Le directeur général est, tout comme le président directeur général, révocable ad nutum, c’est-à-dire sans préavis, sans motivation et sans une quelconque indemnité, par le conseil d’administration4.

Le principe de révocabilité ad nutum du directeur général d’une société anonyme, édicté par l’article 492 de l’AUSCGIE, est un principe d’ordre public. A cet égard, un contrat de travail5, qui ne correspond à aucun emploi effectif exercé cumulativement avec la fonction de directeur général, distinct du mandat de directeur général de société anonyme et conclu dans le seul objectif de contourner la rigueur d’un principe d’ordre public, ne revêt aucune valeur juridique.

 

Ndlr. : la présente analyse juridique vaut sous toute réserve généralement quelconque.  

_______________

1. Cour Commune de Justice et d’Arbitrage (CCJA), arrêt n° 013/2012 du 08 mars 2012, ELTON OIL COMPANY C/ PAPA MACTAR SARR, Ohadata J-14-90, www.ohada.com 

2. A. FENEON, Droit des sociétés en Afrique (OHADA), Issy-les-Moulineaux (Hauts-de-Seine), LGDJ, 2015, pp. 743 et suivants.

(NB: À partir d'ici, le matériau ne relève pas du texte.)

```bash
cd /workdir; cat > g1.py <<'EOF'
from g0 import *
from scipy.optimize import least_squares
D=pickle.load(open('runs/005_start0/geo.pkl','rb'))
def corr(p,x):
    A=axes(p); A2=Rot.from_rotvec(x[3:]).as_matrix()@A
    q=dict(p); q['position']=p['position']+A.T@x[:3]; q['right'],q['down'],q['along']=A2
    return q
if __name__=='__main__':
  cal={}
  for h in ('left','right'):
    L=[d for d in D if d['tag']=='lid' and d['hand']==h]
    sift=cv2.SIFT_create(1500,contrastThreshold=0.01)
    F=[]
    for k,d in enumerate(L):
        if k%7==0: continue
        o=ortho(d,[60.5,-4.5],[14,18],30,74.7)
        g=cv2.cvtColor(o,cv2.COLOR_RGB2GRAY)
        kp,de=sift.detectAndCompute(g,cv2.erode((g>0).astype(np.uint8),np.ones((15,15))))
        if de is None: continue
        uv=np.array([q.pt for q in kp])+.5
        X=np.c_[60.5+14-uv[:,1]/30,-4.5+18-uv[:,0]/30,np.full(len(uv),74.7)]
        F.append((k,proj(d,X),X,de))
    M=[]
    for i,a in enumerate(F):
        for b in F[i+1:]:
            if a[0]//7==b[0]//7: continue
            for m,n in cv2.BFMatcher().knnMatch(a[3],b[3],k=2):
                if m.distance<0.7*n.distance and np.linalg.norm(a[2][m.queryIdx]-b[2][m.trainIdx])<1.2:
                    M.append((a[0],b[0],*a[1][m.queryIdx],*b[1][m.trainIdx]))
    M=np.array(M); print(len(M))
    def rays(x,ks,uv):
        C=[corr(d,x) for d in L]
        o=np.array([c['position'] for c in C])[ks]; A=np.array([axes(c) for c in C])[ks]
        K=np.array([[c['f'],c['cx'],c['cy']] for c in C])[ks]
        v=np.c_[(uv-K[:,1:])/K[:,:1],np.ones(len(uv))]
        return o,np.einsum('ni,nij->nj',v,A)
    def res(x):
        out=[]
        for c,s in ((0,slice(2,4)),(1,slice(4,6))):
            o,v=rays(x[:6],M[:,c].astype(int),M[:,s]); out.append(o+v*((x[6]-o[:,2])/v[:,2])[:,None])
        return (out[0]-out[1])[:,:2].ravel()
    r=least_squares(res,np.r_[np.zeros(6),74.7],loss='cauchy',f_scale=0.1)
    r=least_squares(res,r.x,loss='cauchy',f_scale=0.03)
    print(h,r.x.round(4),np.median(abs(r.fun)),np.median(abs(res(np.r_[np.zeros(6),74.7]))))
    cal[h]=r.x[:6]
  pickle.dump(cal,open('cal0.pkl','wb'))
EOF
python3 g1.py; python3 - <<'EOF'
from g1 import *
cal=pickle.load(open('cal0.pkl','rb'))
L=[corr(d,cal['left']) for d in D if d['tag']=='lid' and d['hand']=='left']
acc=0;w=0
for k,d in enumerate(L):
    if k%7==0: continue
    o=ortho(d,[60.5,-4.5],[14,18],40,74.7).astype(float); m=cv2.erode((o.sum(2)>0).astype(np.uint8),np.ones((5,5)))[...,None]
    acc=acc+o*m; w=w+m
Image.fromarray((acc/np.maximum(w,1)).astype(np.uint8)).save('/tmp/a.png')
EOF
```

3. Articles 465, alinéa 3 et 487, alinéa 2 de l’Acte uniforme révisé relatif au droit des sociétés commerciales et du groupement d’intérêt économique.

4. Article 492 de l’Acte uniforme révisé relatif au droit des sociétés commerciales et du groupement d’intérêt économique.

5. Article 426 de l’Acte uniforme révisé relatif au droit des sociétés commerciales et du groupement d’intérêt économique : « Un administrateur peut conclure un contrat de travail avec la société si ce contrat correspond à un emploi effectif ».